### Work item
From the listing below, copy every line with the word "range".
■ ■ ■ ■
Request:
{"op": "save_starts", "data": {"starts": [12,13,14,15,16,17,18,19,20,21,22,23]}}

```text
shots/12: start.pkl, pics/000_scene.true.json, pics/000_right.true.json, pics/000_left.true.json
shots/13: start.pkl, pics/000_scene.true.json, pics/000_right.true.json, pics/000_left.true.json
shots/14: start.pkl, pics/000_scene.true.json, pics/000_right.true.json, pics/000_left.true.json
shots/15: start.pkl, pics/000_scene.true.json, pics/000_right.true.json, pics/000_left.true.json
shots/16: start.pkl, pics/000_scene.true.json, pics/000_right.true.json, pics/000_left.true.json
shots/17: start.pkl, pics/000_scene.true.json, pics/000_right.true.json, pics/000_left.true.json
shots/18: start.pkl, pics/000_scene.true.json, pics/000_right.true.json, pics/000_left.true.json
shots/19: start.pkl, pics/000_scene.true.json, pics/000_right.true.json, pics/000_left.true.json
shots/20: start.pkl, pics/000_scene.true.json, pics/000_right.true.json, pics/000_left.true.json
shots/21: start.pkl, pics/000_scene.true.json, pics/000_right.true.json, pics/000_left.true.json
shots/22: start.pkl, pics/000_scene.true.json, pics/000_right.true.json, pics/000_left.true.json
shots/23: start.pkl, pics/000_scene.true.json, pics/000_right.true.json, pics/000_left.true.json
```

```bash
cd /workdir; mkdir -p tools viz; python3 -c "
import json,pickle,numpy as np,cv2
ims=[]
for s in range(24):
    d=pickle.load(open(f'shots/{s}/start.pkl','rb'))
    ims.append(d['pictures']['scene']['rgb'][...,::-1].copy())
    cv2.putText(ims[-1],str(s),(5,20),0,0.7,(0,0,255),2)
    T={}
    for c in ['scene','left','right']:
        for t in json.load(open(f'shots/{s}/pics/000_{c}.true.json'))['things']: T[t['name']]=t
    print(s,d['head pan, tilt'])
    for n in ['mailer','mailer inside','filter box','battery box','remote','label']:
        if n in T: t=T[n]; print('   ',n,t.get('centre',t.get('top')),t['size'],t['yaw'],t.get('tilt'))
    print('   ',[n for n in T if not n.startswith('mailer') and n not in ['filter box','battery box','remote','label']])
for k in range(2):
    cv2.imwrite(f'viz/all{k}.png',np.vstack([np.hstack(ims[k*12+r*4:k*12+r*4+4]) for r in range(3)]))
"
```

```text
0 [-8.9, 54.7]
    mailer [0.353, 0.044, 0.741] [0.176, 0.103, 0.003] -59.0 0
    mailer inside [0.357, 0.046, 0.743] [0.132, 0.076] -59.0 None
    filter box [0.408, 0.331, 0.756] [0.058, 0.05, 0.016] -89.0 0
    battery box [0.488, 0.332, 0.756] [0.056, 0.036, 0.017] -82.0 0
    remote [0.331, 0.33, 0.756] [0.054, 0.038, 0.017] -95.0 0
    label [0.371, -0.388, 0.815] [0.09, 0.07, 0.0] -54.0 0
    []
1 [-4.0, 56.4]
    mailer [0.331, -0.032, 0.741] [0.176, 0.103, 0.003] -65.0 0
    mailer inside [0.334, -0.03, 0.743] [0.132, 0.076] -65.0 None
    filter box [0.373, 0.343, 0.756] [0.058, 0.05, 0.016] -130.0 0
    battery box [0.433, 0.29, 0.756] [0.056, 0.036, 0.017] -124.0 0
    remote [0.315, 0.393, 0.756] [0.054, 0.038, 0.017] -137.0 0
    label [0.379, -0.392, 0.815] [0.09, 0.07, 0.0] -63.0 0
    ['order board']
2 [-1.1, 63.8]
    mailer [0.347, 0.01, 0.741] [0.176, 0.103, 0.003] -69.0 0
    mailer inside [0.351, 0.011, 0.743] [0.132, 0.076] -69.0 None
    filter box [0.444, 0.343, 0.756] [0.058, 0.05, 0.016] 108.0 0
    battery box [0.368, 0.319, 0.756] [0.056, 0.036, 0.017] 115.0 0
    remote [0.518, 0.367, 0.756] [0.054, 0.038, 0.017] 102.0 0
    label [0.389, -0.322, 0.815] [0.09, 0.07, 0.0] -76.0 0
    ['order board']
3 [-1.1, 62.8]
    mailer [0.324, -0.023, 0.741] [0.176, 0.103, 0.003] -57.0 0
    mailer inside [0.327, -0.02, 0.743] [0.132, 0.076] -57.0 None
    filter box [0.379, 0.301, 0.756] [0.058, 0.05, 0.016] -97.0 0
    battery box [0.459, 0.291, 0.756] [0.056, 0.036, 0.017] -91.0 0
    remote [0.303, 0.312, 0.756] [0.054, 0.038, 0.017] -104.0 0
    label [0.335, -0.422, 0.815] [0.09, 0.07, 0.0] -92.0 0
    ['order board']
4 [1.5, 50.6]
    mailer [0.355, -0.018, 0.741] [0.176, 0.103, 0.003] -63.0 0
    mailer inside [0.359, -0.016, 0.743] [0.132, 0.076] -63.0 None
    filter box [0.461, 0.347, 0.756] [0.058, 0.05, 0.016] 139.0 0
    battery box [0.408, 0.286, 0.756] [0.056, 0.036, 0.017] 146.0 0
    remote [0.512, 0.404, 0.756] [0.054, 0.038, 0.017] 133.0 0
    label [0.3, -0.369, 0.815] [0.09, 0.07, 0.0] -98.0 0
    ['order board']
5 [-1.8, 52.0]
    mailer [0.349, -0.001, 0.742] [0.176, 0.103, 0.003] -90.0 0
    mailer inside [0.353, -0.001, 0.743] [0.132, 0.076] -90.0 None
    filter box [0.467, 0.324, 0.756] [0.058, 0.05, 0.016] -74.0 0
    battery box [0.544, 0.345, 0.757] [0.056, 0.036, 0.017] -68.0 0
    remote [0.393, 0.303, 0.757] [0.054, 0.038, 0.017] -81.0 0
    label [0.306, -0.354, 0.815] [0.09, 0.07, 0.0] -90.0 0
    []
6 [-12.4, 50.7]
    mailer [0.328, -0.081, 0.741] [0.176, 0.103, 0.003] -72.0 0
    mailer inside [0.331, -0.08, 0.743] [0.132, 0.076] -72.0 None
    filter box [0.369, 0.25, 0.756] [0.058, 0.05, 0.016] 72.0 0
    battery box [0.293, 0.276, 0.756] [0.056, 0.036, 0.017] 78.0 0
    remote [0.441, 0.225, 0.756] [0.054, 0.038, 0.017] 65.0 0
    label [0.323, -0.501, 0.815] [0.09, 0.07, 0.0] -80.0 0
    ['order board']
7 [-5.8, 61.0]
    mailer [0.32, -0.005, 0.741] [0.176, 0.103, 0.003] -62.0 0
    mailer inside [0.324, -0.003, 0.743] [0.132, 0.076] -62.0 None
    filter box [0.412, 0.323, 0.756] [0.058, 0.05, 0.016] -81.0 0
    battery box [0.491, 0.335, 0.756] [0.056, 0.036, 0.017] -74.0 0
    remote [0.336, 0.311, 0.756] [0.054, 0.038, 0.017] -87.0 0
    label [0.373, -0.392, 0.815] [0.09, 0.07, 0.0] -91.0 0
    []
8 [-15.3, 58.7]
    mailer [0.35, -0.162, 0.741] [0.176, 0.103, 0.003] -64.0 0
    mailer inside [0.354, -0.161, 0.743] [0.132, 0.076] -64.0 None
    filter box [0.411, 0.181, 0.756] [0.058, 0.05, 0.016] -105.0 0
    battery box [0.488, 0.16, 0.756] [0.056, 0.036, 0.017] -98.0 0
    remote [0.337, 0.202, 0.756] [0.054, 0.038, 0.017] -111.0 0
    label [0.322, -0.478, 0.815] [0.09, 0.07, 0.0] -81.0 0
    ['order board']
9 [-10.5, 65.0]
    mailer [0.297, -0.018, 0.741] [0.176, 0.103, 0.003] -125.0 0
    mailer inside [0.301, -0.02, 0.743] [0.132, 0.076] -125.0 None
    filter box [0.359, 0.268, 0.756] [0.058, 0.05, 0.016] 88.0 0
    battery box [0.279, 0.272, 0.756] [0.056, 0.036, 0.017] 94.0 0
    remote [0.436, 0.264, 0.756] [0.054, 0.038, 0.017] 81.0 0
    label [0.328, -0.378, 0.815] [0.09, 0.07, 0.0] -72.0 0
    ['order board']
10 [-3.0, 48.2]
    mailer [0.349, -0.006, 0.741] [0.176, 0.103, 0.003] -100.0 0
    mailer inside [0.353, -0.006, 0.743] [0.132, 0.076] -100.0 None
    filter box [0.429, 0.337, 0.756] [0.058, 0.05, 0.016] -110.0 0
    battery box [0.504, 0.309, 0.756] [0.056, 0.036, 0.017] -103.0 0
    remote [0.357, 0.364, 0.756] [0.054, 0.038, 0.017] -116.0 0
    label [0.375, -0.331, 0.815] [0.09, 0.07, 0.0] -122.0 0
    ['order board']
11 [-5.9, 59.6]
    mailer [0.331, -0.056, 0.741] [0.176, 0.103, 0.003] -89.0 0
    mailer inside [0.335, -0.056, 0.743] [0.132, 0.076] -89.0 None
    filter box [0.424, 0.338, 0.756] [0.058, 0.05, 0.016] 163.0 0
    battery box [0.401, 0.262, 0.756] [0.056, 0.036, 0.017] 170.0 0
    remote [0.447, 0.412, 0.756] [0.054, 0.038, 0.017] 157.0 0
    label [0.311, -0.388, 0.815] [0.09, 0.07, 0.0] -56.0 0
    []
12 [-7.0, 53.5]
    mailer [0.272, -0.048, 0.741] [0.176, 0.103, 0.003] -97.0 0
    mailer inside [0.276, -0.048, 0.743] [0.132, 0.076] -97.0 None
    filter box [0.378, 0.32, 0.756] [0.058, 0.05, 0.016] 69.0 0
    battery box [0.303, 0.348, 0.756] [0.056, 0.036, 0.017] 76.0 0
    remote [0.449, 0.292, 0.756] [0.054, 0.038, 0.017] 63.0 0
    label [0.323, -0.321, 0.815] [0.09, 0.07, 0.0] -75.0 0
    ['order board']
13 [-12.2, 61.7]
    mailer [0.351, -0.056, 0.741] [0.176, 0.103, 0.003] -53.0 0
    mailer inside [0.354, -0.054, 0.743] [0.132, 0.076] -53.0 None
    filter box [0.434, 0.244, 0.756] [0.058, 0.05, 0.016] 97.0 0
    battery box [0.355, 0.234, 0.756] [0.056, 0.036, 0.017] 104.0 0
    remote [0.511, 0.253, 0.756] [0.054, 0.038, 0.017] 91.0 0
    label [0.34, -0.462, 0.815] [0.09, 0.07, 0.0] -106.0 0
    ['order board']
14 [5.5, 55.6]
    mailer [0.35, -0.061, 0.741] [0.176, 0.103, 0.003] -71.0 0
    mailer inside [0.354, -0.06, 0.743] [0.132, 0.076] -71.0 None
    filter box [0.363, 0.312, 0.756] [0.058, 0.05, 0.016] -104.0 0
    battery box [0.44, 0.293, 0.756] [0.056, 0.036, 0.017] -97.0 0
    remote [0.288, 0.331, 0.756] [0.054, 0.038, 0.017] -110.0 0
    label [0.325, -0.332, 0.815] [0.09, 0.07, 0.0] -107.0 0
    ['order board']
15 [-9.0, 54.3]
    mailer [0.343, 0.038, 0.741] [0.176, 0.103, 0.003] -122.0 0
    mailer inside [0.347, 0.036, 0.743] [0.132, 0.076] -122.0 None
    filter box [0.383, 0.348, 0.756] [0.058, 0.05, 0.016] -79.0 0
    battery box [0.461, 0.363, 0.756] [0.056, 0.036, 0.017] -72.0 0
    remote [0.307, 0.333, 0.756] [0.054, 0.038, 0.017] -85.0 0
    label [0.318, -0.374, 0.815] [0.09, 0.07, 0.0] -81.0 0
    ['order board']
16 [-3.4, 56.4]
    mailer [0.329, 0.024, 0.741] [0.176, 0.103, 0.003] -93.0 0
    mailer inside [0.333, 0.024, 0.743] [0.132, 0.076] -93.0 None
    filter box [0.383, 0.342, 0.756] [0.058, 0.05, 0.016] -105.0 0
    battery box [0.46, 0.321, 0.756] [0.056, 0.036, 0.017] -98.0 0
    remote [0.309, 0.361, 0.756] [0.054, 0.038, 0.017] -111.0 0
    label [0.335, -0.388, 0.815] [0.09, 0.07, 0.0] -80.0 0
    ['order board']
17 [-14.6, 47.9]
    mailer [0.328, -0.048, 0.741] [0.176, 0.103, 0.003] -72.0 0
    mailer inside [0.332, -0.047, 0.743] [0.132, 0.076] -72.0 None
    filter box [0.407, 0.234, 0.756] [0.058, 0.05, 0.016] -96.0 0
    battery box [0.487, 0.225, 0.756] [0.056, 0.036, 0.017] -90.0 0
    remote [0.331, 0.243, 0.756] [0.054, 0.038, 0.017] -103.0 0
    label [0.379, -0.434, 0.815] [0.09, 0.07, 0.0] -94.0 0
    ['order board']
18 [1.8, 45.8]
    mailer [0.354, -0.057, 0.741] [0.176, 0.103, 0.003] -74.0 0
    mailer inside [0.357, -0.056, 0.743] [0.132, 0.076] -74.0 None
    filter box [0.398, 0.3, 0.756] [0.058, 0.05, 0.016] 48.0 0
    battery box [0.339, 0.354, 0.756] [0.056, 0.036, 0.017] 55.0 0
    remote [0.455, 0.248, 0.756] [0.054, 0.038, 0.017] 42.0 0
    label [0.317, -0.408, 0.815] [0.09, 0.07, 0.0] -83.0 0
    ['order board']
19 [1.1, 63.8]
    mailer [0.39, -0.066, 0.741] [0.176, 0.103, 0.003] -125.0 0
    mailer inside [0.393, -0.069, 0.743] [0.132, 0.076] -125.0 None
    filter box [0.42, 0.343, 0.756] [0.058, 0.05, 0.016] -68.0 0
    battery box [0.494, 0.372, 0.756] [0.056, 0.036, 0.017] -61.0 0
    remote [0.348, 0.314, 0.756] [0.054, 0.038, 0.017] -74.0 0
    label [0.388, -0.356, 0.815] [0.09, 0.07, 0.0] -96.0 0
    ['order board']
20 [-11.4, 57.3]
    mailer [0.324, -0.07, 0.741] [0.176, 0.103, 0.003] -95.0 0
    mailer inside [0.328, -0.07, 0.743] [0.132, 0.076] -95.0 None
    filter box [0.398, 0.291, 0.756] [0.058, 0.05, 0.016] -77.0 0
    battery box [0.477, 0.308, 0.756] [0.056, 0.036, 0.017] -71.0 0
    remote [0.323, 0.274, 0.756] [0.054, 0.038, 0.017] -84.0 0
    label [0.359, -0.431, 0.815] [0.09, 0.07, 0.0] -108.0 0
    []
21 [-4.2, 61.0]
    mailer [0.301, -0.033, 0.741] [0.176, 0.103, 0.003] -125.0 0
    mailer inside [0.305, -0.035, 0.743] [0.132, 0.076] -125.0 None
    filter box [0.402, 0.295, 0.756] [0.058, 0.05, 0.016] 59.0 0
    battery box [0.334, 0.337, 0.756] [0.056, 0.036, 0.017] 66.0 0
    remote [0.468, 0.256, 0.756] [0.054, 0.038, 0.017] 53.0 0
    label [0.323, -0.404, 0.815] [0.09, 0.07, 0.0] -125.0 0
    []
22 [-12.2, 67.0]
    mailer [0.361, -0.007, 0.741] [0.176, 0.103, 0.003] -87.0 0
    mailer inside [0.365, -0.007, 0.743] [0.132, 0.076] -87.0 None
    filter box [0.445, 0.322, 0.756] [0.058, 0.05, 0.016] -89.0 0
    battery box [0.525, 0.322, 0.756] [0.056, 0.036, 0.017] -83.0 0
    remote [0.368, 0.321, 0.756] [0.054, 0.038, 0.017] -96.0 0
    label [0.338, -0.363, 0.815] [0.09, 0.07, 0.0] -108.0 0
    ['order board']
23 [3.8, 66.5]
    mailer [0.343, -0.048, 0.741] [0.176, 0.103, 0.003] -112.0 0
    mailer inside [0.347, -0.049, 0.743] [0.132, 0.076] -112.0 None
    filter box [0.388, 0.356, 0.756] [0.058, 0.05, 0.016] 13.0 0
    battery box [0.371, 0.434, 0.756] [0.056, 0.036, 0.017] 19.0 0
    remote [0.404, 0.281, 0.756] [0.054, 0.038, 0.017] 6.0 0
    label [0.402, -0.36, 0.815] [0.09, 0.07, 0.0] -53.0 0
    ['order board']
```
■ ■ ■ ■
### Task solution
for s in range(24):
for k in range(2):
    cv2.imwrite(f'viz/all{k}.png',np.vstack([np.hstack(ims[k*12+r*4:k*12+r*4+4]) for r in range(3)]))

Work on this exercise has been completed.